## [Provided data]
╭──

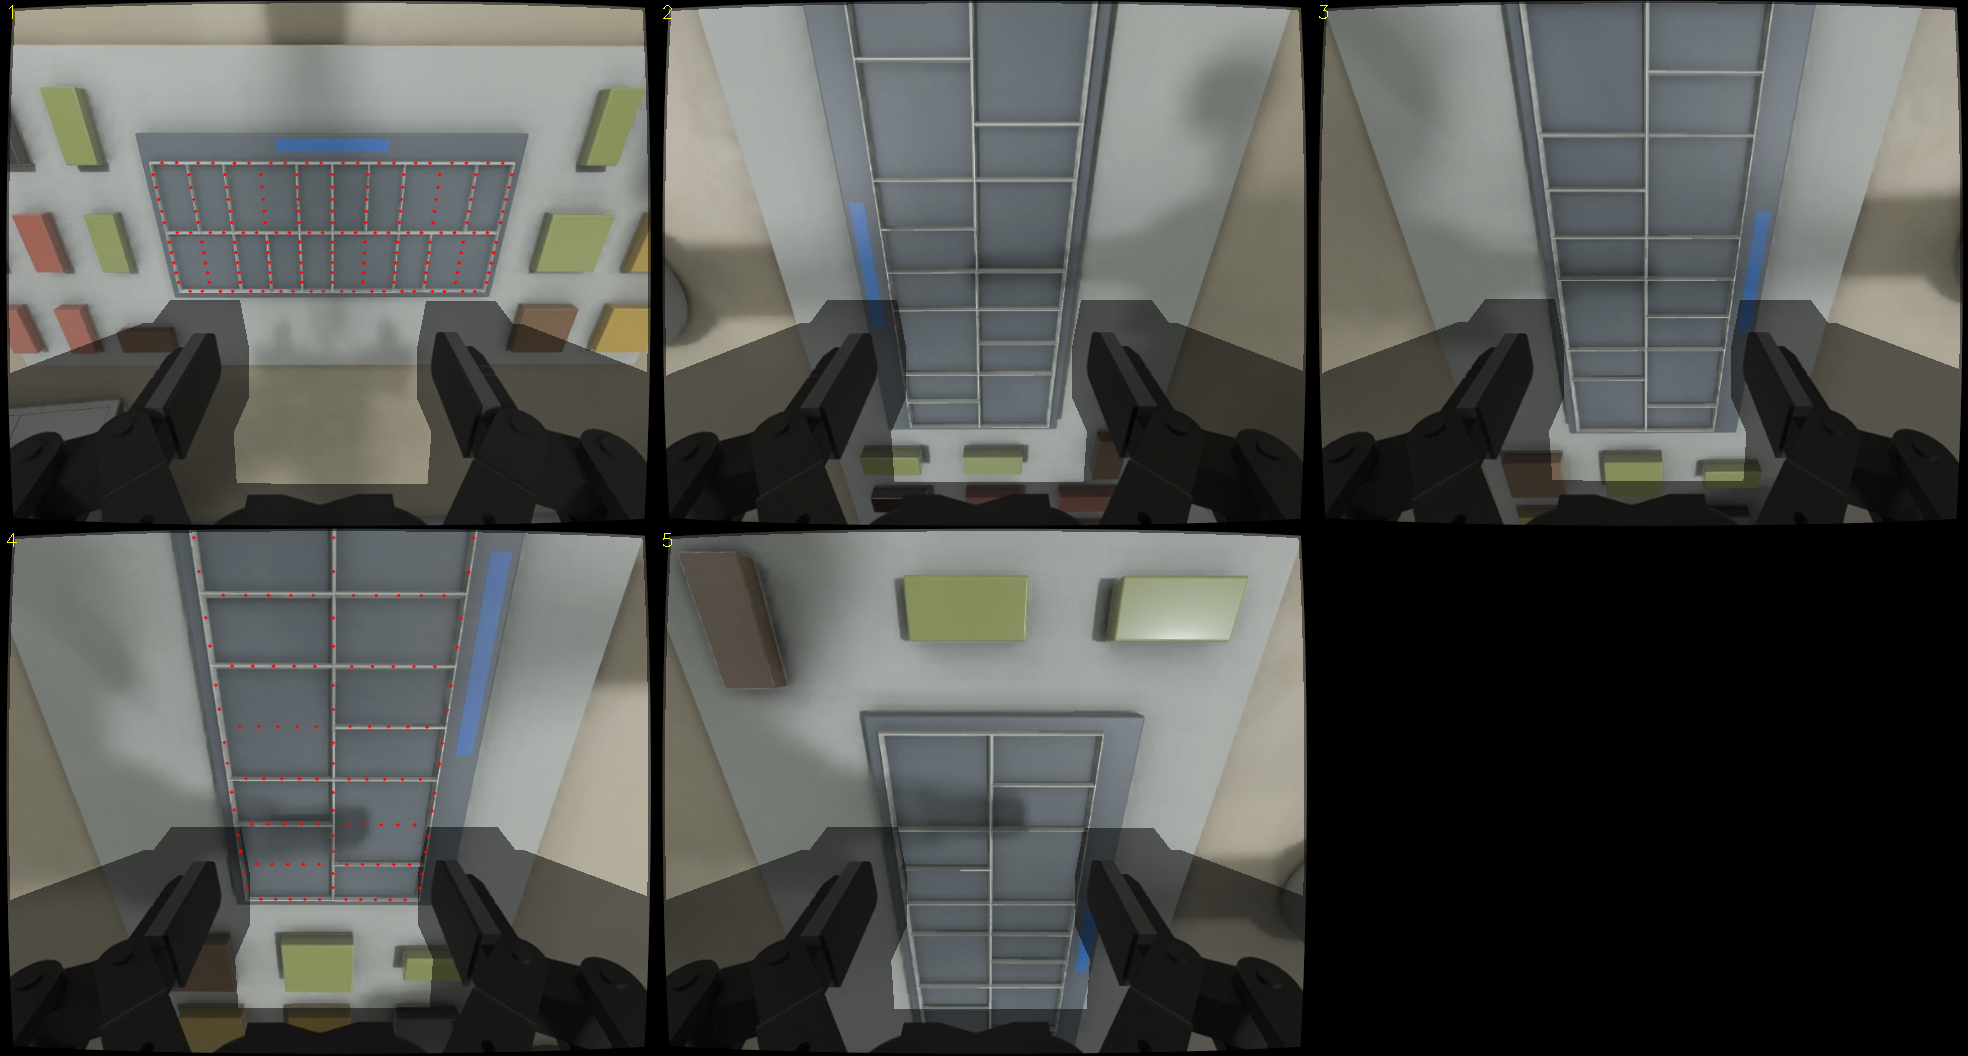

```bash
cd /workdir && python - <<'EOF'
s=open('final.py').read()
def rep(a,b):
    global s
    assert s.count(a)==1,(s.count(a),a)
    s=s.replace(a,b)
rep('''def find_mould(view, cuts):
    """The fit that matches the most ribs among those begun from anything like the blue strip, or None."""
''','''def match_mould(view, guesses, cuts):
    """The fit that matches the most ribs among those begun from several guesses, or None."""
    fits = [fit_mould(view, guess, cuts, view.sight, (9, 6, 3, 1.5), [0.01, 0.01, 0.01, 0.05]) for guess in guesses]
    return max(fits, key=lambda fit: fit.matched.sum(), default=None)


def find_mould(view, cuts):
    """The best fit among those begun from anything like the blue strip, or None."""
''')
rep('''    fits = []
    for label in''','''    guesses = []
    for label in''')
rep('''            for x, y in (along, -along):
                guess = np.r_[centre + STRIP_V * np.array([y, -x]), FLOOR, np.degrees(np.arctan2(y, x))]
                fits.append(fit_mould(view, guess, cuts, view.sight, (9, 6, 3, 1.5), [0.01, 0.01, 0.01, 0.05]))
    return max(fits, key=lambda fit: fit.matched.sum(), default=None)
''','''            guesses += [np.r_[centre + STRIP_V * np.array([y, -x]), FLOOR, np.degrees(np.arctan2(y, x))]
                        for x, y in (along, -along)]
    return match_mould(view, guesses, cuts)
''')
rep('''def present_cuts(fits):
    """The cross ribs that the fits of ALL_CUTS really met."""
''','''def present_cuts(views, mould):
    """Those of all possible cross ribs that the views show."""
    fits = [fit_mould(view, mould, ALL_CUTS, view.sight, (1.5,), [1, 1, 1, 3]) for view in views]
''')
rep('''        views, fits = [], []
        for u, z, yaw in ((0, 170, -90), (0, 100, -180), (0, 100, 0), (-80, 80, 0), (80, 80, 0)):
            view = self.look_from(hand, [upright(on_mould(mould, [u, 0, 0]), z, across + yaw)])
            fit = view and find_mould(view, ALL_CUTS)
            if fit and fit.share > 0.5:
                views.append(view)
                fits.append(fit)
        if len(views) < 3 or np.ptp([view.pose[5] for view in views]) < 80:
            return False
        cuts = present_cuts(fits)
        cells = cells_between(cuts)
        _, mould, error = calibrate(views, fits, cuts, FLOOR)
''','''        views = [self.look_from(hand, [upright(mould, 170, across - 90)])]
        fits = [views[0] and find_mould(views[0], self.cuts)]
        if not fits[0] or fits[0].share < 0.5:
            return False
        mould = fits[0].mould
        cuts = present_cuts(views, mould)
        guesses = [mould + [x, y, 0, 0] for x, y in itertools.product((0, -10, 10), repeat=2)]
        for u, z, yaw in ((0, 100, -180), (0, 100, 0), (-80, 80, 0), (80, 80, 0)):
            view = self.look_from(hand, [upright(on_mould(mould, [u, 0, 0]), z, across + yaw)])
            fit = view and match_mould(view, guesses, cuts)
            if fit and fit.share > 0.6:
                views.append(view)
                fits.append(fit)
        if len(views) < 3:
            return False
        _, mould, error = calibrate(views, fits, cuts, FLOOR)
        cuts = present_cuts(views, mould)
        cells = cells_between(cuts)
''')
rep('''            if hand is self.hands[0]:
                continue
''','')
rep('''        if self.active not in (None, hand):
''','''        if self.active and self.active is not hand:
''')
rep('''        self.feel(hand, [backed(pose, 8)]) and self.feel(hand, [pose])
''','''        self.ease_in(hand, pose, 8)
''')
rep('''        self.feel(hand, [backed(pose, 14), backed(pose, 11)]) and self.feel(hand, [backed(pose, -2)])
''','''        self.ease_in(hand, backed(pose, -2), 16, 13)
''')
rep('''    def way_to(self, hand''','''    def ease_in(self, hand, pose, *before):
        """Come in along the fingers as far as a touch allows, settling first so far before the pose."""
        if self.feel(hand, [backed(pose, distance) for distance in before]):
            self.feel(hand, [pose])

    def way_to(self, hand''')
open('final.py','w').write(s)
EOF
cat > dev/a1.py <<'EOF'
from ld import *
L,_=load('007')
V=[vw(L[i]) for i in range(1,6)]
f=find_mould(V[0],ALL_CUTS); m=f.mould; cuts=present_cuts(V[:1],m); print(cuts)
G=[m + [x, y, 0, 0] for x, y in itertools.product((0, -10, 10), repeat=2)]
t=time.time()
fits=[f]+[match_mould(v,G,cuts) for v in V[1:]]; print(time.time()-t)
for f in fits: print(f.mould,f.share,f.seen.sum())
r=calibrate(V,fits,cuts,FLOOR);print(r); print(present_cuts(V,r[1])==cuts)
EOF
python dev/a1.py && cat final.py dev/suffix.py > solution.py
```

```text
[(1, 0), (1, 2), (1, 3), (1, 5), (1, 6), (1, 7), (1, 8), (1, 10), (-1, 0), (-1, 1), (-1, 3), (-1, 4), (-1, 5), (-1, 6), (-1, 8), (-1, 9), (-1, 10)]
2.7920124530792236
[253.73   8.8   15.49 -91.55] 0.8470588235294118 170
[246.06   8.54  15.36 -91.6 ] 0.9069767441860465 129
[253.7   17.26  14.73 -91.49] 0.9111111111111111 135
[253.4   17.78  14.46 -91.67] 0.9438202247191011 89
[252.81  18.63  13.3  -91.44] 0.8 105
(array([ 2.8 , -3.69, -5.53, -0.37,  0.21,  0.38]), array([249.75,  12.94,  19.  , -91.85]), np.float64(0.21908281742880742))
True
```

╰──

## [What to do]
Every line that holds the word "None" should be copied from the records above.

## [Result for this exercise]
    """The fit that matches the most ribs among those begun from anything like the blue strip, or None."""
    """The fit that matches the most ribs among those begun from several guesses, or None."""
    return max(fits, key=lambda fit: fit.matched.sum(), default=None)
    """The best fit among those begun from anything like the blue strip, or None."""
    return max(fits, key=lambda fit: fit.matched.sum(), default=None)
rep('''        if self.active not in (None, hand):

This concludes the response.